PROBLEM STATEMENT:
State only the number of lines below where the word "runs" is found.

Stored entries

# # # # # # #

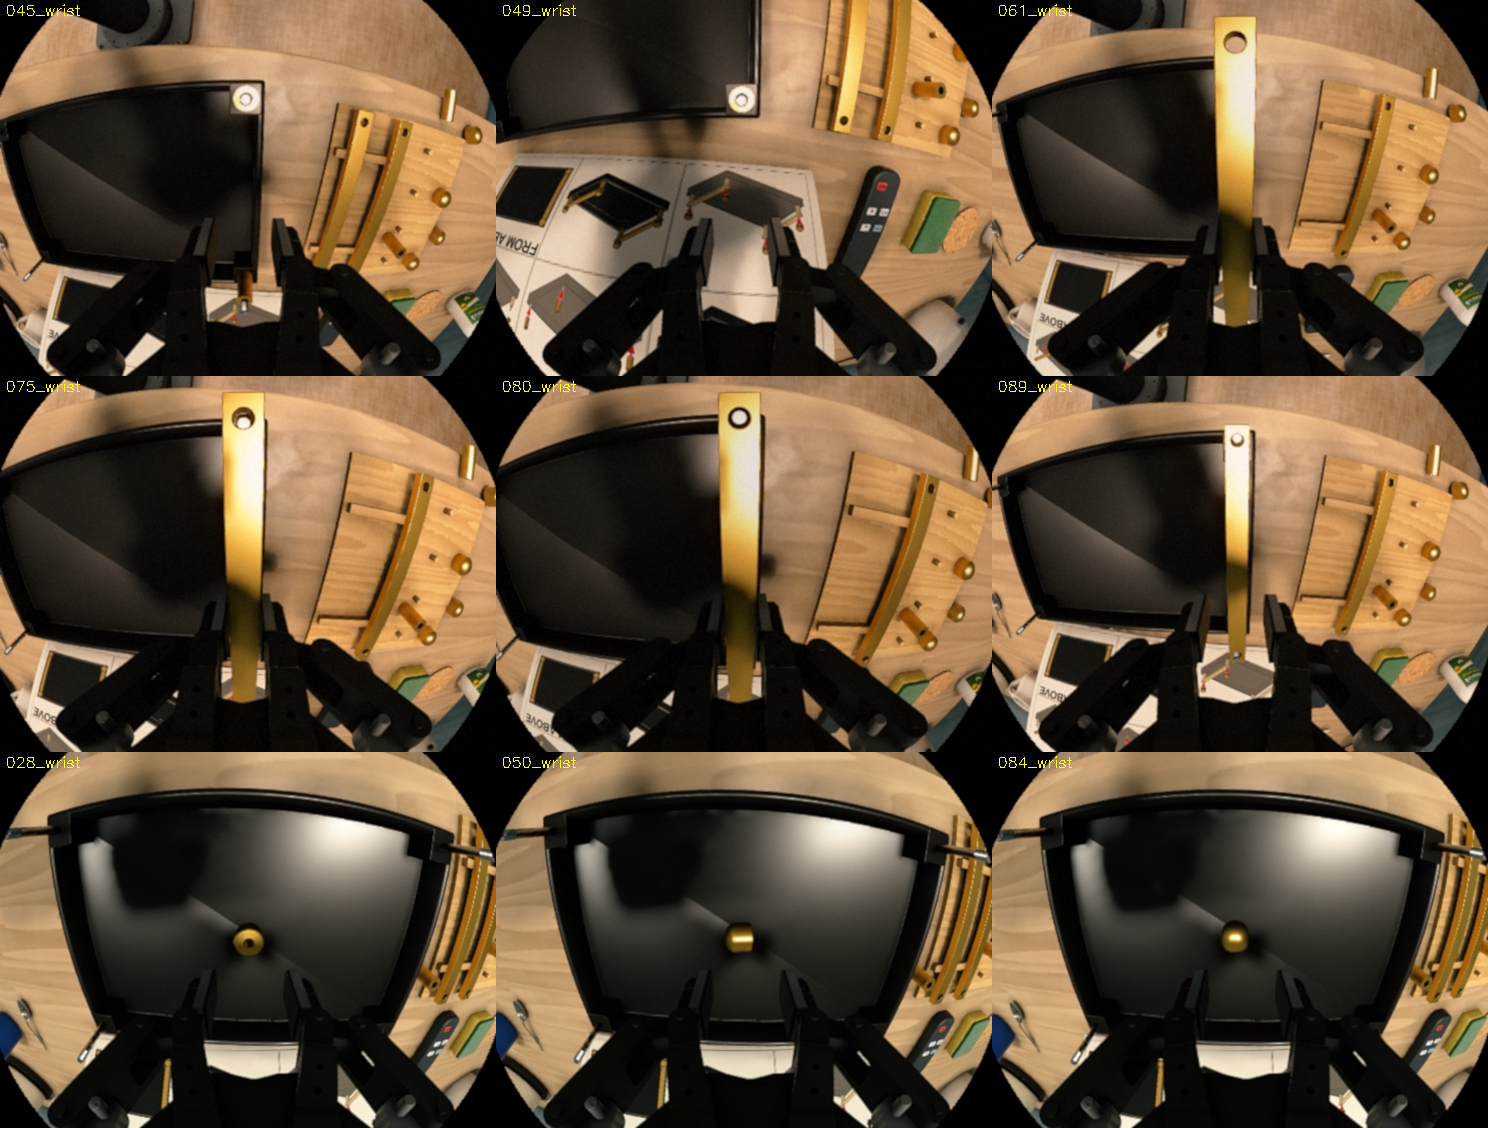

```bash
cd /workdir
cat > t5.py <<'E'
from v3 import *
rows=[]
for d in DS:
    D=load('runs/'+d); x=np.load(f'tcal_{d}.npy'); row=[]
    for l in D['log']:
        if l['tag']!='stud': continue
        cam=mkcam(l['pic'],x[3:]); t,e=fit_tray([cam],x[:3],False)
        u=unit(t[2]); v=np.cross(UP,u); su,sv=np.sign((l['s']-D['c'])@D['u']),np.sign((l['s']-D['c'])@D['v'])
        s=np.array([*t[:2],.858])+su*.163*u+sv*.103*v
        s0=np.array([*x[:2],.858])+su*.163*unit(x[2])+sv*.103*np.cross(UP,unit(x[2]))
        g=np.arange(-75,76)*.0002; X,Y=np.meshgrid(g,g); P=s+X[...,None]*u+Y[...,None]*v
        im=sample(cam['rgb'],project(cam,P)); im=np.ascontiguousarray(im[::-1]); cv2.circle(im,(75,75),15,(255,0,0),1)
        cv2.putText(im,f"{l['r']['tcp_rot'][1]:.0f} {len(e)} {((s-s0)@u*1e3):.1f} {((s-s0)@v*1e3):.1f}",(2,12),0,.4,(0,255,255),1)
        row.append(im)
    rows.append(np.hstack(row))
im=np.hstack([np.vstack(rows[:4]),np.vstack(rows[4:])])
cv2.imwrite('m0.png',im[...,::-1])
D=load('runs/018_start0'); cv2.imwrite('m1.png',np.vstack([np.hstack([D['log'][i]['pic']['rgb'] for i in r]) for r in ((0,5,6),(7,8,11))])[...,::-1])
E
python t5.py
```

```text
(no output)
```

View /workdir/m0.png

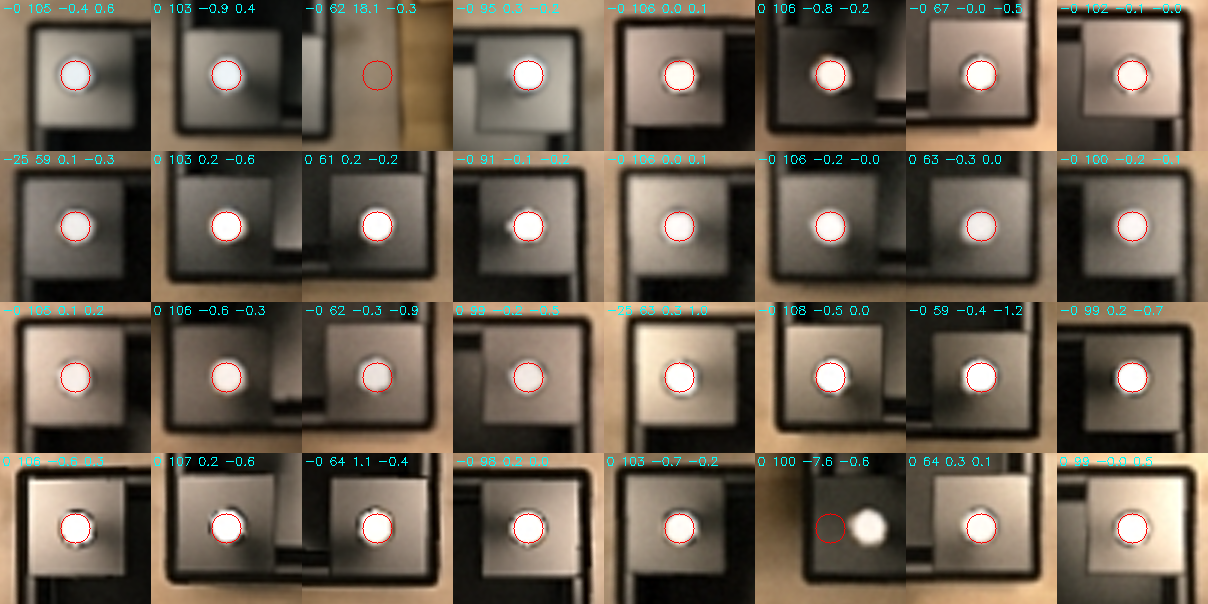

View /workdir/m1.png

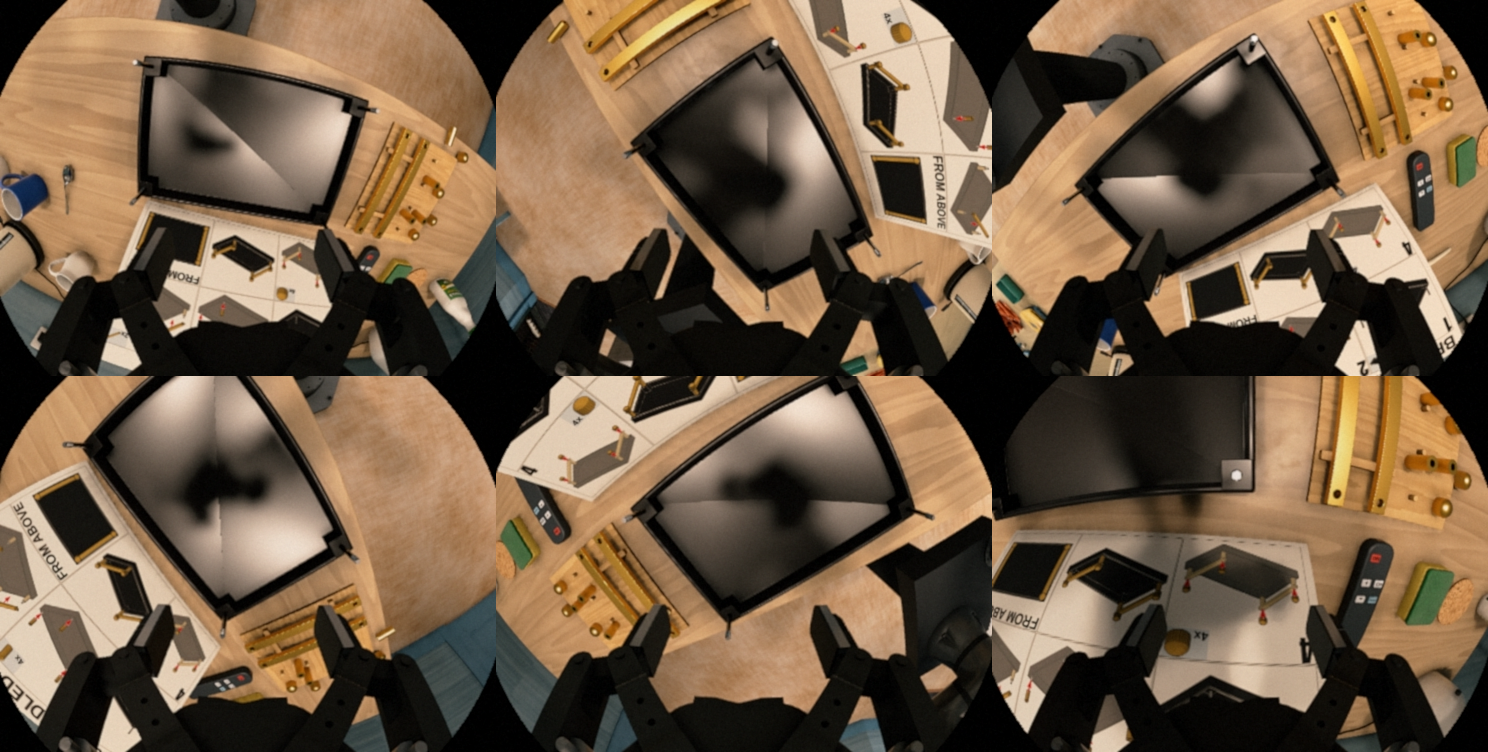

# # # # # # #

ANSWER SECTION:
2